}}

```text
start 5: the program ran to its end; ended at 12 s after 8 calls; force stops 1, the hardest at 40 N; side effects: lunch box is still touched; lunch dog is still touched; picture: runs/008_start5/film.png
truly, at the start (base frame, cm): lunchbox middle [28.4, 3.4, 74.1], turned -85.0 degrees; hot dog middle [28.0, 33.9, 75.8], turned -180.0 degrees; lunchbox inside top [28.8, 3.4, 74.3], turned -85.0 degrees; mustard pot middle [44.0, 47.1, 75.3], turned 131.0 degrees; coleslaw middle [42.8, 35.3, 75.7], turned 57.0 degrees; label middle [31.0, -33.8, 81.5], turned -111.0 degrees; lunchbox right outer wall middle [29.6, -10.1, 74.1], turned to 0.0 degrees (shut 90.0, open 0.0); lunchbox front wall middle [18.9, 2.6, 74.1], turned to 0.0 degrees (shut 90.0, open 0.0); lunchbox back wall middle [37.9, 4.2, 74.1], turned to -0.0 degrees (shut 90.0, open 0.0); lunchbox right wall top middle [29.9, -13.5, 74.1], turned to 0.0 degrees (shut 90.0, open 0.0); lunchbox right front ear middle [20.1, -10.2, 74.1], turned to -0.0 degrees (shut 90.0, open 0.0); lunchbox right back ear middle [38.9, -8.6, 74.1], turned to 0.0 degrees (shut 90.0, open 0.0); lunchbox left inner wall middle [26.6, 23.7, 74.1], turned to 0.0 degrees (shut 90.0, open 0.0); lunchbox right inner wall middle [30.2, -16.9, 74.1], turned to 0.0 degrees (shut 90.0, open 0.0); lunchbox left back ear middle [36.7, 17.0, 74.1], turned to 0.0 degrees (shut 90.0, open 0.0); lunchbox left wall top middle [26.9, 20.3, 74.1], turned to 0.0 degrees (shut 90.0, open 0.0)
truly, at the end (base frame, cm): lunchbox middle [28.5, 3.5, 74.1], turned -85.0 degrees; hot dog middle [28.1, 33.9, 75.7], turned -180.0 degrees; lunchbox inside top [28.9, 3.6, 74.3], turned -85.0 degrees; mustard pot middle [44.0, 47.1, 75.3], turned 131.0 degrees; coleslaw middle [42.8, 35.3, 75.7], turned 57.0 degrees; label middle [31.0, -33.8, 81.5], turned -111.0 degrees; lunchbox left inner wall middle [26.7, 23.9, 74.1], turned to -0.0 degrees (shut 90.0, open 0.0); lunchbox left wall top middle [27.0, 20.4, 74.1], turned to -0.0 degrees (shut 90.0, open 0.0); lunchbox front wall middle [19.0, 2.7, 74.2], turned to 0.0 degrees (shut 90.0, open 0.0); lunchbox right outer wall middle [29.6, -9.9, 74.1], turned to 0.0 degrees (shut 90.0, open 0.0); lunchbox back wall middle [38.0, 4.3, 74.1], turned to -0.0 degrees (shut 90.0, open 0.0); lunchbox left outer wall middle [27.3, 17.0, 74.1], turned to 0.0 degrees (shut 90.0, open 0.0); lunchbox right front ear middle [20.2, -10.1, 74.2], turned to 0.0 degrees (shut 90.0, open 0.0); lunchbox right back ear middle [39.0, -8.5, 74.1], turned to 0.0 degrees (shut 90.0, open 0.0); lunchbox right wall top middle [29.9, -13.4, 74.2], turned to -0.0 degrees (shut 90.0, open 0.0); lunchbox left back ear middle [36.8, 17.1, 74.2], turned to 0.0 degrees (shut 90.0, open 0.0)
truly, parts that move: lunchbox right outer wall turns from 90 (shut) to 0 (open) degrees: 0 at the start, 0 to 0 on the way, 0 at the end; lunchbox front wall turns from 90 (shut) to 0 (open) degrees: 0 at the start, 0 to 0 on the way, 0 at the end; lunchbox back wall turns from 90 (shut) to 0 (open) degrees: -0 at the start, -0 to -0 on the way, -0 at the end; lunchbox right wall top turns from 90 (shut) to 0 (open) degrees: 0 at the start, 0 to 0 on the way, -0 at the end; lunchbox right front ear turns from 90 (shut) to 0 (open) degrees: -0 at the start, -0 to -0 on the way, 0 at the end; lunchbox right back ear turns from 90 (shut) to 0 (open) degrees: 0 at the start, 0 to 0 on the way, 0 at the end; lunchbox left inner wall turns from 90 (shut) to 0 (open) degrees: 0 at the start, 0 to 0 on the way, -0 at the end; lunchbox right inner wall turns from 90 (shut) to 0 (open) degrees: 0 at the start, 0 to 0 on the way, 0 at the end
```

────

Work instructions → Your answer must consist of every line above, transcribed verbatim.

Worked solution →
}}

```text
start 5: the program ran to its end; ended at 12 s after 8 calls; force stops 1, the hardest at 40 N; side effects: lunch box is still touched; lunch dog is still touched; picture: runs/008_start5/film.png
truly, at the start (base frame, cm): lunchbox middle [28.4, 3.4, 74.1], turned -85.0 degrees; hot dog middle [28.0, 33.9, 75.8], turned -180.0 degrees; lunchbox inside top [28.8, 3.4, 74.3], turned -85.0 degrees; mustard pot middle [44.0, 47.1, 75.3], turned 131.0 degrees; coleslaw middle [42.8, 35.3, 75.7], turned 57.0 degrees; label middle [31.0, -33.8, 81.5], turned -111.0 degrees; lunchbox right outer wall middle [29.6, -10.1, 74.1], turned to 0.0 degrees (shut 90.0, open 0.0); lunchbox front wall middle [18.9, 2.6, 74.1], turned to 0.0 degrees (shut 90.0, open 0.0); lunchbox back wall middle [37.9, 4.2, 74.1], turned to -0.0 degrees (shut 90.0, open 0.0); lunchbox right wall top middle [29.9, -13.5, 74.1], turned to 0.0 degrees (shut 90.0, open 0.0); lunchbox right front ear middle [20.1, -10.2, 74.1], turned to -0.0 degrees (shut 90.0, open 0.0); lunchbox right back ear middle [38.9, -8.6, 74.1], turned to 0.0 degrees (shut 90.0, open 0.0); lunchbox left inner wall middle [26.6, 23.7, 74.1], turned to 0.0 degrees (shut 90.0, open 0.0); lunchbox right inner wall middle [30.2, -16.9, 74.1], turned to 0.0 degrees (shut 90.0, open 0.0); lunchbox left back ear middle [36.7, 17.0, 74.1], turned to 0.0 degrees (shut 90.0, open 0.0); lunchbox left wall top middle [26.9, 20.3, 74.1], turned to 0.0 degrees (shut 90.0, open 0.0)
truly, at the end (base frame, cm): lunchbox middle [28.5, 3.5, 74.1], turned -85.0 degrees; hot dog middle [28.1, 33.9, 75.7], turned -180.0 degrees; lunchbox inside top [28.9, 3.6, 74.3], turned -85.0 degrees; mustard pot middle [44.0, 47.1, 75.3], turned 131.0 degrees; coleslaw middle [42.8, 35.3, 75.7], turned 57.0 degrees; label middle [31.0, -33.8, 81.5], turned -111.0 degrees; lunchbox left inner wall middle [26.7, 23.9, 74.1], turned to -0.0 degrees (shut 90.0, open 0.0); lunchbox left wall top middle [27.0, 20.4, 74.1], turned to -0.0 degrees (shut 90.0, open 0.0); lunchbox front wall middle [19.0, 2.7, 74.2], turned to 0.0 degrees (shut 90.0, open 0.0); lunchbox right outer wall middle [29.6, -9.9, 74.1], turned to 0.0 degrees (shut 90.0, open 0.0); lunchbox back wall middle [38.0, 4.3, 74.1], turned to -0.0 degrees (shut 90.0, open 0.0); lunchbox left outer wall middle [27.3, 17.0, 74.1], turned to 0.0 degrees (shut 90.0, open 0.0); lunchbox right front ear middle [20.2, -10.1, 74.2], turned to 0.0 degrees (shut 90.0, open 0.0); lunchbox right back ear middle [39.0, -8.5, 74.1], turned to 0.0 degrees (shut 90.0, open 0.0); lunchbox right wall top middle [29.9, -13.4, 74.2], turned to -0.0 degrees (shut 90.0, open 0.0); lunchbox left back ear middle [36.8, 17.1, 74.2], turned to 0.0 degrees (shut 90.0, open 0.0)
truly, parts that move: lunchbox right outer wall turns from 90 (shut) to 0 (open) degrees: 0 at the start, 0 to 0 on the way, 0 at the end; lunchbox front wall turns from 90 (shut) to 0 (open) degrees: 0 at the start, 0 to 0 on the way, 0 at the end; lunchbox back wall turns from 90 (shut) to 0 (open) degrees: -0 at the start, -0 to -0 on the way, -0 at the end; lunchbox right wall top turns from 90 (shut) to 0 (open) degrees: 0 at the start, 0 to 0 on the way, -0 at the end; lunchbox right front ear turns from 90 (shut) to 0 (open) degrees: -0 at the start, -0 to -0 on the way, 0 at the end; lunchbox right back ear turns from 90 (shut) to 0 (open) degrees: 0 at the start, 0 to 0 on the way, 0 at the end; lunchbox left inner wall turns from 90 (shut) to 0 (open) degrees: 0 at the start, 0 to 0 on the way, -0 at the end; lunchbox right inner wall turns from 90 (shut) to 0 (open) degrees: 0 at the start, 0 to 0 on the way, 0 at the end
```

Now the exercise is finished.